Date: 11/14/07 03:01 am (UTC)From: [identity profile] aziraphalesshop.livejournal.com
Do you work in Orlando? I'll be headed down for a trade show just after Thanksgiving.

Date: 11/15/07 01:13 am (UTC)From: [identity profile] aziraphalesshop.livejournal.com
i'm working an event called Ittsec for Sony's booth. If you get booked for it come by and say hello. And are the any really good places by the convention center I should eat? I'm gonna be there for a week.

divorce

Date: 11/21/07 12:47 am (UTC)From: (Anonymous)
When you take a vow to be true 'til death, there is NO justification for this social contract to be dissolved by some judge for no reason. Either you live up to your word, or you are not worth anything in society. Marriage is the single most important social contract we have, yet it is thrown away as if it has no worth. It is time to bring marriage back as it is intended....Until death do us part.

Re: divorce

Date: 11/21/07 12:45 pm (UTC)From: (Anonymous)
Hi J.-
Lawrence from OKC.

The work you cite in the above is one of the reasons that the social scientists are sneered at by real scientists- misleading, sophomric, and rather fuzzy, it only proves that the reasearcher can convince himself of his premises.

I have never married (two close calls, one pyschic suicide attempt)- the reason I usually cite is that I believe in marriage, but a better answer would be that I believe in the vows I make, and I do believe (wheather it's left out or not) in 'death do us part'. I don't believe in monogamy on a philosophical level, though I am prone to serial monogamy, myself (one relationship at a time is about all the work I wish to take on ), But I think the real issue is, as you seem to be saying, the social mythos that has acreated around marriage, and not the actual concept of a life partnership.

Mostly though, you seem to be saying in the above, that you'd only like to communicate with people of a like mind. Is that really what you mean? I browse your LJ from time to time, not looking for things I agree with, but for the different veiw it represents.

and thank you, BTW. I do enjoy the fruits of your labor.

Stay warm,
Lawrence

Re: divorce

Date: 11/21/07 02:54 pm (UTC)From: [identity profile] slouchinphysics.livejournal.com
As an odd aside I think referring to marriage as the "single most important social contract we have" is pretty creepy when you think about it. Does it trump the part of the social contract that includes not stealing from each other? For example say marriage is the "single most important social contract we have" then it seems reasonable to steal money if financial stress is causing your problems in your marriage. After all the marriage is the more important social contract. Similarly when you have kids then I assume under that rubric the marriage comes first. Too bad if little Jimmy needs food tonight as the lack of sleep is hurting "the marriage" just close his door and slumber knowing that you are honoring the more important social contract.
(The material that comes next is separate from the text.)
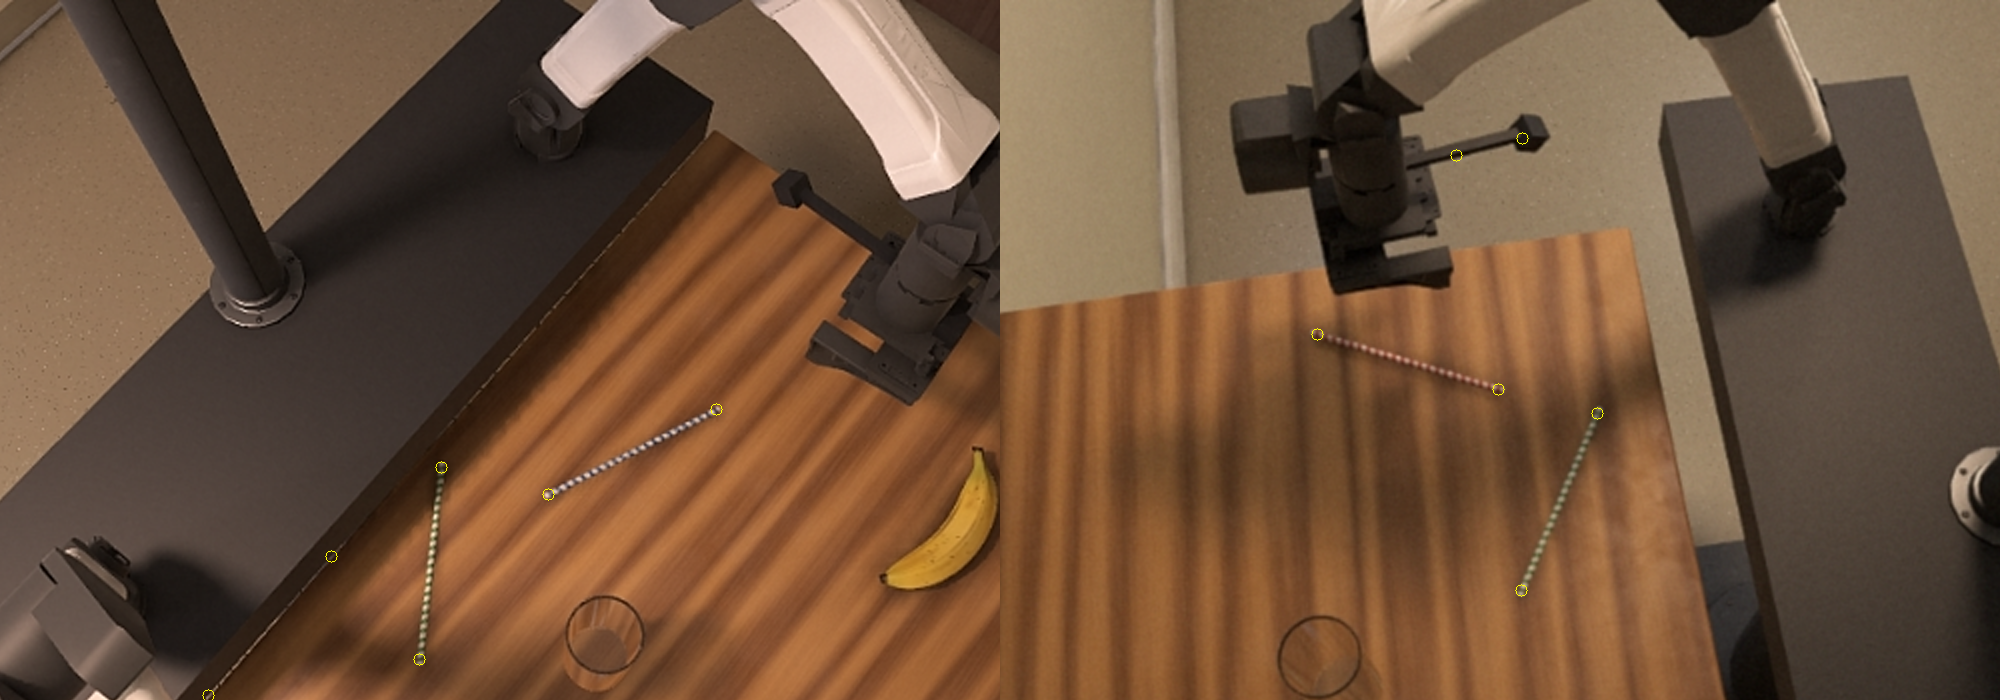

Sorry if I'm being absurd but I get creeped out when someone makes blanket statements like there is one most important social contract and thats to one and only one person and not to your fellow humans. This smacks of handy justification to be sociopathic and that makes me want to not be that person's neighbor. After all they might think my tv would improve their marriage....

Re: divorce

Date: 11/27/07 10:58 pm (UTC)From: [identity profile] leora.livejournal.com
That's a cute view, so long as you never have children. And I hope you never do. Anyone who values their marriage over their own children has no right to have kids.

Those who choose not to have children are a different matter. But your children are dependent on you, and if your spouse is not an independent adult you already did something wrong. You have an obligation to your children to protect them, and that includes from your spouse if it turns that way. Not getting a child away from an abusive parent, and that generally requires divorce is wrong. And the fact that your view supports such a scenario means you are either evil or short-sighted. I'm guessing short-sighted.